Der Sound des Album ist typisch für die Götz Alsmann Band und so klingen die Songs alle sehr jazzig und sind teilweise auch weit von den Vorlagen entfernt. Mit dem romantischen „My Favorite Things“ aus dem Musical „The Sound of Music“ hat das swingende „Meine kleinen Schwächen“ nur noch wenig gemein, und auch „Ich hätt getanzt heut Nacht“ gerät viel intimer und verspielter als das bekannte Original. Mut zum Kitsch beweisen die Musiker mit der „Mondnacht am Meer“ („Blue Moon“), und „Einsamkeit“ („Yesterdays“) verbreitet sanfte Melancholie. Meist jedoch ist die Grundstimmung der Stücke heiter und von Alsmanns beschwingtem Klavierspiel,  perlendem Xylophon oder Glockenspiel, groovender Bassgitarre und fein dosierter Percussion geprägt. Und natürlich hat jeder Titel sein eigenes Instrumentalsolo.

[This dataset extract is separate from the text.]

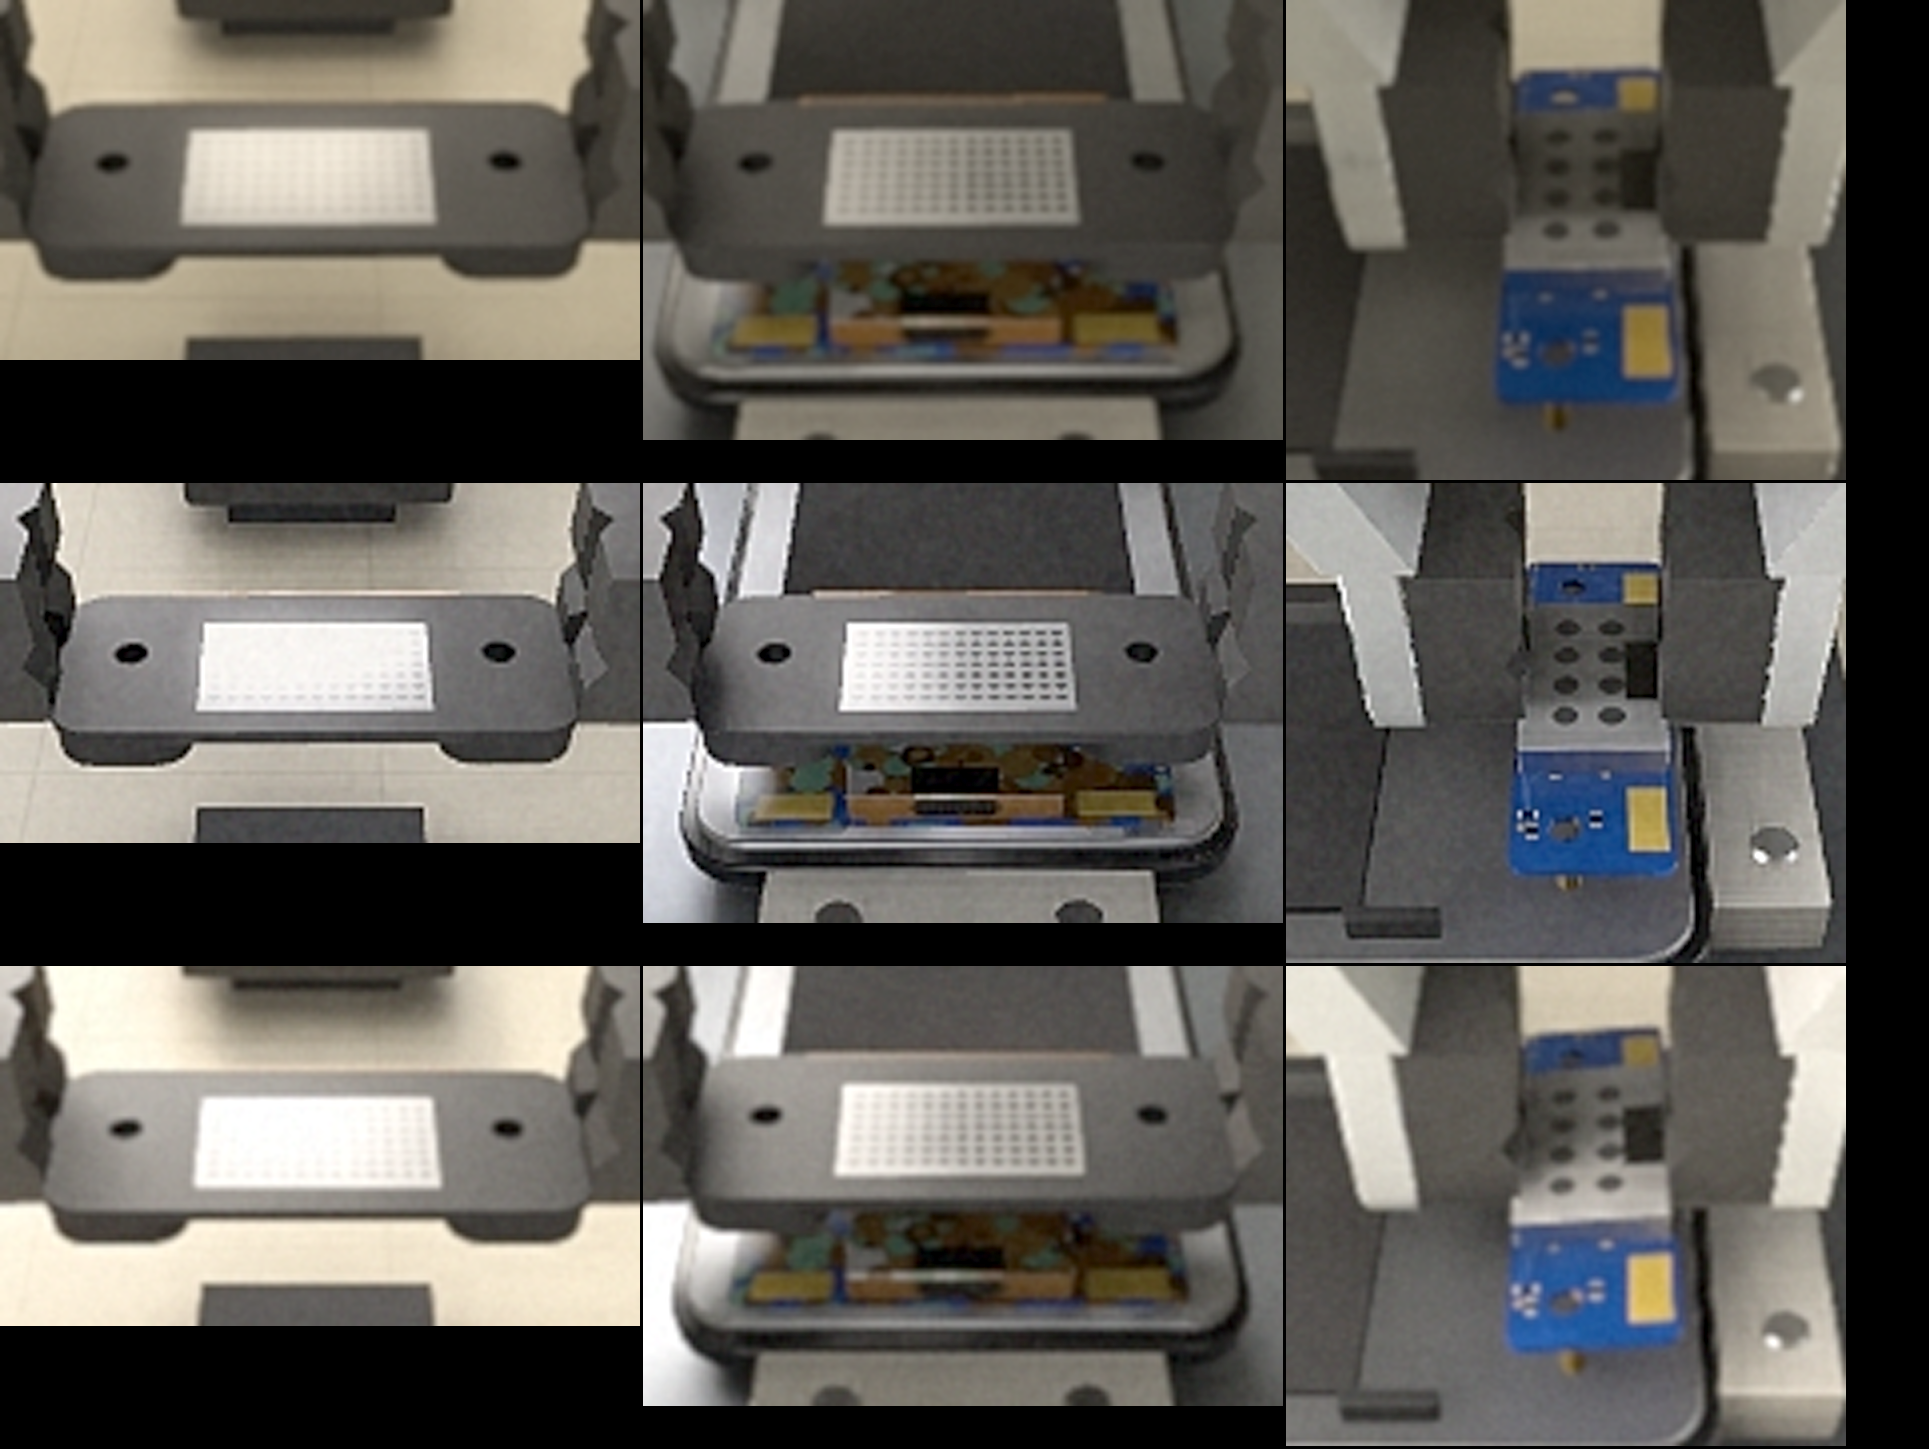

Zum positiven Gesamteindruck des Albums trägt auch die liebevolle Gestaltung des Booklets bei, in dem sich neben aussagekräftigen Schwarz-Weiß-Fotos auch Informationen zum gesamten Projekt und sogar detailliert zu den einzelnen Komponisten finden. Und es lohnt sich, die CD nach dem letzten Titel noch im Player zu lassen, denn dann erklingt  eine witzige deutsche Version von „Singing in The Rain“, von Götz Alsmann allein an der Ukulele vorgetragen. Wer den Entertainer und seine Musik mag, wird sich auch von „Götz Alsmann am Broadway“ begeistern lassen – und man darf gespannt sein, welche Stadt er mit seiner Band als nächstes unsicher macht!